Жители стремились укрывать свои пожитки, перевозить их в другие дома, прятать больных и умирающих. Ввиду того, что стоимость похорон по церковному обряду была очень высокой, не менее 6–8 рублей, а покойников стало очень много, их хоронили тайно, во дворах, садах, подвалах или попросту, раздев донага, выбрасывали на улицу, где их подбирала полиция. Об этом сообщает, например, очевидец событий Подшивалов. Указ Екатерины, грозивший вечной каторгой за выбрасывание мертвецов на улицу, не возымел действия.
Помещики с семьями, спасая жизнь, спешно покидали Москву, направляясь в имения. Дворовых они бросали на произвол судьбы без продовольствия и врачебной помощи в зараженном городе. Работные люди многих мануфактур тоже бродили по улицам голодные, поскольку их предприятия закрыли. Всех вольнонаемных увольняли; они должны были выехать из города. Крепостных же работных людей держали взаперти на фабриках.
В тяжелом положении оказались ремесленники и мелкие торговцы: они не могли продавать из-за карантина свои изделия. Между тем цены на продукты питания быстро росли, а их подвоз уменьшался. Салтыков доносил Екатерине II: «С нуждою можно что купить съестное, работ нет, хлебных магазинов нет».
Власти ограничивались расклейкой правил о предохранении от заразы, которые выглядели как прямое издевательство. В них москвичам рекомендовалось часто мыться водой с уксусом, не выходить с тощим желудком на воздух, держать во рту пряности, например, имбирь, калган и пр. Все это было не для простых людей, тем более что по распоряжению Салтыкова, которое формально было правильным, в Москве закрыли все торговые, т. е. общественные, бани.
Московское начальство отсиживалось в домах или имениях. Салтыков, например, находился в Марфине, что в 40 км от столицы. В городе хозяйничала полиция. По словам современника дворянина Болотова, она «занималась единым только выволакиванием крючьями из домов зачумленных и погибших от заразы, вываживанием их за город и зарыванием в большие ямы». Это дело полиция поручила «мортусам» — осужденным арестантам-колодникам, одетым в вощаное платье с дырами для глаз и рта.

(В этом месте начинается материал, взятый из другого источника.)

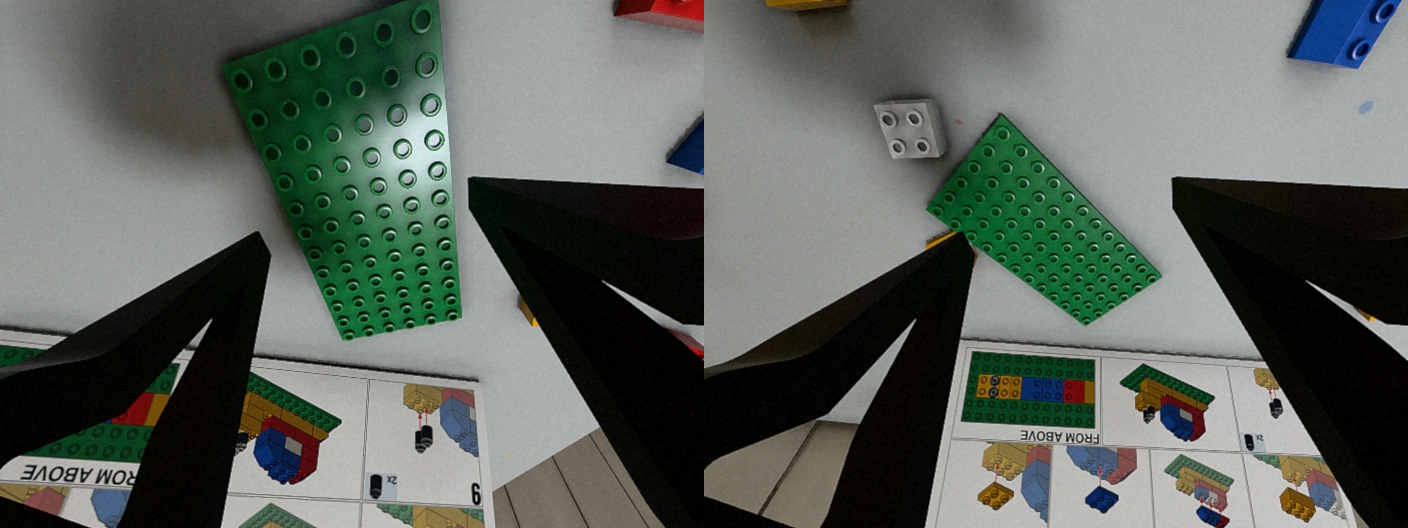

Они разъезжали по городу, врывались в дома москвичей и волокли мертвых в ямы, а больных без разбору — в карантины.
Москва в результате таких действии была отдана во власть страшного бедствия, ей грозило полное вымирание. В сентябре 1771 г. в городе умерло около 21500 человек, а всего в Москве и окрестностях за все время погибло от болезни около 200000 человек. Население Москвы, доведенное до отчаяния чумой, голодом, безработицей и произволом властей высказывало открытое возмущение. Появились призывы к выступлению.